Is there a choice to be had in this merry-go-round or is such volition actually a fiction? Time envelops us and seems to decide it all according to a rate of flow completely out of our hands. Our relationship to time appears to change with the shifting moods and states of emotion which define our experience. We are happy and absorbed intensely in one moment and it fleets on by. We fall into a canyon of boredom in the next and the seconds slow down to a pace which makes the moment a tedious chore. The rate is the same and yet our experience of it can change. As we grow older time itself begins to speed up indefinitely as the seasons rush in faster circles, leaving us to wonder where all the years are going in such a hurry. Time is truly the prime mover and shaker of this reality.
We believe we can do things, and yet the events of our life can be seen as one domino teetering to the floor by way of the one before and after it. The last domino is caught in a string of events having begun from the first. As one of my favourite writers described it: first a tree falls and creates the first bridge. Then we build and build, refining and tweaking the concept and its applications, until great steel connectors are built as marvelous designs, permitting large volumes of us humans to tread onto places and sights which would have been otherwise impossible.
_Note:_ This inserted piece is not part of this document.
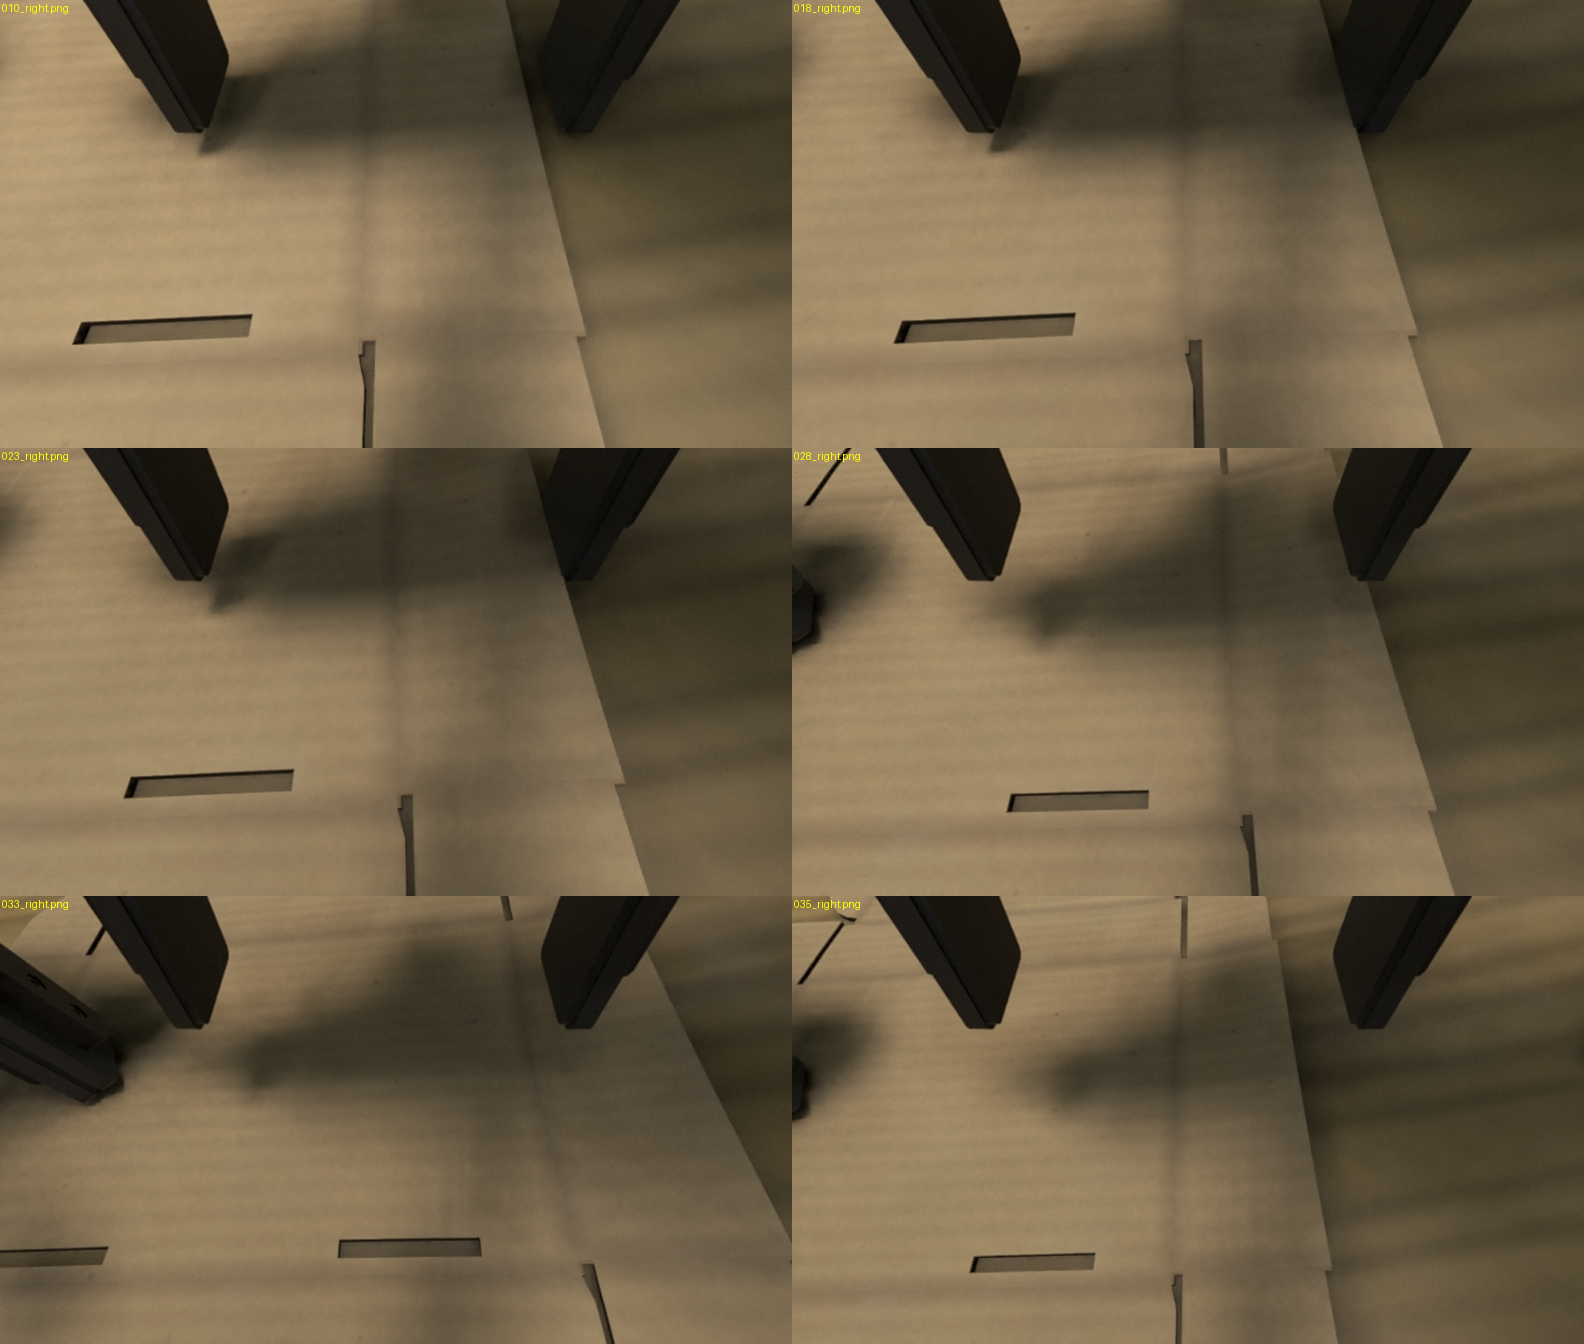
The architects, builders and city rulers all take credit for the work and yet from a certain point of view — behind the veil of time — it can be seen as an inevitable event connecting back to that first domino, the tree which had fallen down.
If a magnifying glass were made to stretch out the cloth of time, the details would be seen and an individual’s thoughts and emotions would be revealed. Speed up time and those moments of seeming volition, discretion and the will to decide between allegedly available options, would disappear. Only the dominoes would be seen at this level and, yet, you have to wonder if choices are real in themselves, or if they are simply details which are arbitrary and irrelevant to the outcomes which are brought about. Think of the momentum which rushes from one point in time to the next, and all of the events which come together, merging and weaving, and giving birth to more and more events. A man comes to a fork on the road and believes he is making a decision. Speed up your perception of time and it was not he who made the decision; it was the gravity of momentum pushing on his buttons to make him act as was always inevitable, expected and planned for him given the circumstances.
Choice doesn’t seem to be a real thing. It is more like a concept which has been accepted as true. There are thoughts in our minds which grant us inner perceptions and the ability to conceive in artistic and scientific ways, but how we act given a situation appears to be a predestined rolling over of one domino and event to the next series, ad infinitum, connecting the alpha and omega face of time and reality. A question arises on whether it is even important whether there be a choice afforded to us mortals as a device to play with and make our lives worthy of living. Yet simply to be here, and to be endowed with the ability to perceive and be conscious to some degree or another, is quite a miracle given the alternative of utter nonexistence. Perhaps it is more a matter of our expectations having grown from a humble degree in some far off beginning to the rather grandiose size it is today.